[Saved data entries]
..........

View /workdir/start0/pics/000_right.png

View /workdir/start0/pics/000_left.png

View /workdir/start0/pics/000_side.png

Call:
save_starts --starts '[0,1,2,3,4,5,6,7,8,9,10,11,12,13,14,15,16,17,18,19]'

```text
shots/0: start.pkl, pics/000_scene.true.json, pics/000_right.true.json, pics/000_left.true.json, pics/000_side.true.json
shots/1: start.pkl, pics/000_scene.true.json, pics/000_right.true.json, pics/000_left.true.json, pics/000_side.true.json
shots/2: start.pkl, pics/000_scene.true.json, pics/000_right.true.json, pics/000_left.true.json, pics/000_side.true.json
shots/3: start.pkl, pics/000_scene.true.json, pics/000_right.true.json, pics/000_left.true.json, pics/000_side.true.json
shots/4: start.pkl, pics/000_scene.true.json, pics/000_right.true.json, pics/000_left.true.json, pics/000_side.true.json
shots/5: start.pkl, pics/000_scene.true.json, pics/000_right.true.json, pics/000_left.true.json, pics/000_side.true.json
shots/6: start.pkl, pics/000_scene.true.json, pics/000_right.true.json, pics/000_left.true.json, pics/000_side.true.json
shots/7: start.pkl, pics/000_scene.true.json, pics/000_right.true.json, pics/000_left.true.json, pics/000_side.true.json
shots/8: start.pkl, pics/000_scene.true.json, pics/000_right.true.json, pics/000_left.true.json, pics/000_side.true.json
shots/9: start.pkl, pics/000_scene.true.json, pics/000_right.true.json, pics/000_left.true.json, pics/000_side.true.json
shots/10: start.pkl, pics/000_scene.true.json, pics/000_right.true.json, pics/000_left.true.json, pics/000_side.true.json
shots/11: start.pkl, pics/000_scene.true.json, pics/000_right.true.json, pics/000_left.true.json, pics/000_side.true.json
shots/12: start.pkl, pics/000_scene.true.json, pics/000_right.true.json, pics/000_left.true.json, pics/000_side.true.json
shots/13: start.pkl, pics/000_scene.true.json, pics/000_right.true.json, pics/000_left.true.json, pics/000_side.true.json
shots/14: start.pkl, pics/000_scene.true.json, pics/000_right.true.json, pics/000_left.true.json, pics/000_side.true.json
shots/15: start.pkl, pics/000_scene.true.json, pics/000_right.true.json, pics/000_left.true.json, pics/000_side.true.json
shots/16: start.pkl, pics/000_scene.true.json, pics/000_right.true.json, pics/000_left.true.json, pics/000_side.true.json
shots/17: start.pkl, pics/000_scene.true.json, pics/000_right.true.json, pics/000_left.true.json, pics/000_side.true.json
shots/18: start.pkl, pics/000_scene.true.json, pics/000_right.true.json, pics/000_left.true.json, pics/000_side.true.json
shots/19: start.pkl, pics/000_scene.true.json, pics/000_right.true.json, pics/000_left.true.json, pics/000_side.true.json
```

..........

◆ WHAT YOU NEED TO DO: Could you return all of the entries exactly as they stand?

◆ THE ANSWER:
View /workdir/start0/pics/000_right.png

View /workdir/start0/pics/000_left.png

View /workdir/start0/pics/000_side.png

Call:
save_starts --starts '[0,1,2,3,4,5,6,7,8,9,10,11,12,13,14,15,16,17,18,19]'

```text
shots/0: start.pkl, pics/000_scene.true.json, pics/000_right.true.json, pics/000_left.true.json, pics/000_side.true.json
shots/1: start.pkl, pics/000_scene.true.json, pics/000_right.true.json, pics/000_left.true.json, pics/000_side.true.json
shots/2: start.pkl, pics/000_scene.true.json, pics/000_right.true.json, pics/000_left.true.json, pics/000_side.true.json
shots/3: start.pkl, pics/000_scene.true.json, pics/000_right.true.json, pics/000_left.true.json, pics/000_side.true.json
shots/4: start.pkl, pics/000_scene.true.json, pics/000_right.true.json, pics/000_left.true.json, pics/000_side.true.json
shots/5: start.pkl, pics/000_scene.true.json, pics/000_right.true.json, pics/000_left.true.json, pics/000_side.true.json
shots/6: start.pkl, pics/000_scene.true.json, pics/000_right.true.json, pics/000_left.true.json, pics/000_side.true.json
shots/7: start.pkl, pics/000_scene.true.json, pics/000_right.true.json, pics/000_left.true.json, pics/000_side.true.json
shots/8: start.pkl, pics/000_scene.true.json, pics/000_right.true.json, pics/000_left.true.json, pics/000_side.true.json
shots/9: start.pkl, pics/000_scene.true.json, pics/000_right.true.json, pics/000_left.true.json, pics/000_side.true.json
shots/10: start.pkl, pics/000_scene.true.json, pics/000_right.true.json, pics/000_left.true.json, pics/000_side.true.json
shots/11: start.pkl, pics/000_scene.true.json, pics/000_right.true.json, pics/000_left.true.json, pics/000_side.true.json
shots/12: start.pkl, pics/000_scene.true.json, pics/000_right.true.json, pics/000_left.true.json, pics/000_side.true.json
shots/13: start.pkl, pics/000_scene.true.json, pics/000_right.true.json, pics/000_left.true.json, pics/000_side.true.json
shots/14: start.pkl, pics/000_scene.true.json, pics/000_right.true.json, pics/000_left.true.json, pics/000_side.true.json
shots/15: start.pkl, pics/000_scene.true.json, pics/000_right.true.json, pics/000_left.true.json, pics/000_side.true.json
shots/16: start.pkl, pics/000_scene.true.json, pics/000_right.true.json, pics/000_left.true.json, pics/000_side.true.json
shots/17: start.pkl, pics/000_scene.true.json, pics/000_right.true.json, pics/000_left.true.json, pics/000_side.true.json
shots/18: start.pkl, pics/000_scene.true.json, pics/000_right.true.json, pics/000_left.true.json, pics/000_side.true.json
shots/19: start.pkl, pics/000_scene.true.json, pics/000_right.true.json, pics/000_left.true.json, pics/000_side.true.json
```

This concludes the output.